Another 20,000 workers live in temporary quarters within construction sites.
The measures, which she described in her ministerial statement, include stationing medical teams at some of the dormitories, and catering food for the workers as they had to ban communal cooking.
Mrs Teo did not elaborate on how the conditions between the accommodations differed, but went on to say that the teams were actively testing the workers so they could isolate and treat them, and prevent the virus from further transmitting.
She added that most of the workers were well and those who tested positive were recovering, but said “the full results of these efforts will take time to show”.
Outside the dorms, infection among workers in the construction sector, said Mrs Teo, was noticeably higher than the general community, and has not tapered off.
The Government has attempted to further slow the COVID-19 spread by putting 100,000 work permit holders and S Pass holders in the construction sector who live outside the dorms, and their dependents, on a four-week stay-home notice, Mrs Teo said.
“While they may not be infectious, it is safer to minimise their interactions with each other and the broader community,” she added.
AVERTING COVID-19 RESURGENCE
Though the authorities were still taking steps to contain the spread of COVID-19, it was also looking at getting its recovery phase right, Mrs Teo said.

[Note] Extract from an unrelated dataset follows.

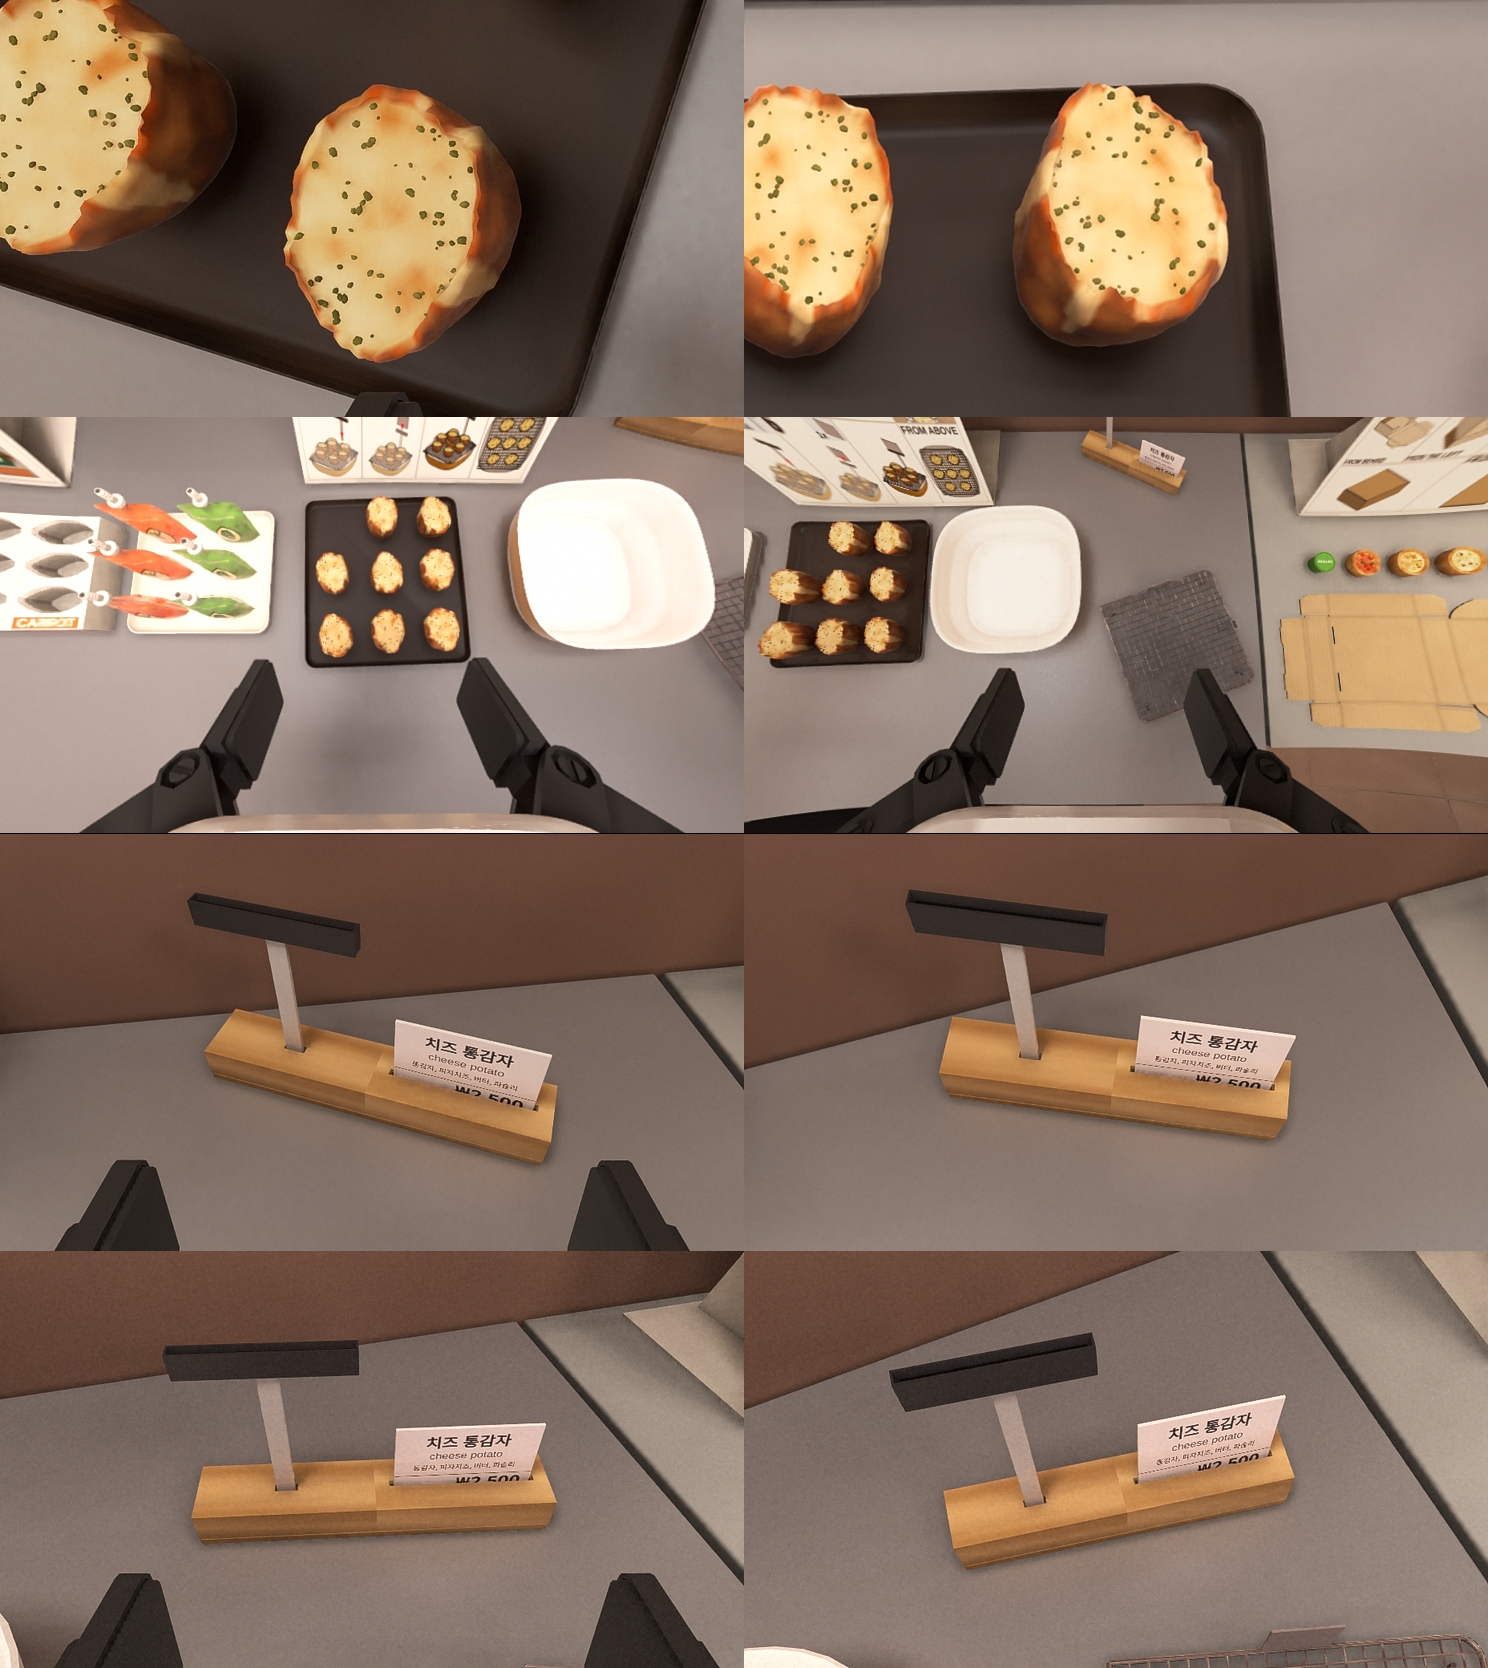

Part of the plan is building community recovery facilities and housing recovered workers in suitable accommodations to minimise the risks of recurrent transmissions, and finding a way to allow recovered and uninfected workers to go back to work safely.
“This will again be an enormous challenge, and not just the logistics of it,” Mrs Teo said, noting that the public officers dealing with the outbreaks among the foreign worker community were managing 400,000 migrant workers right now.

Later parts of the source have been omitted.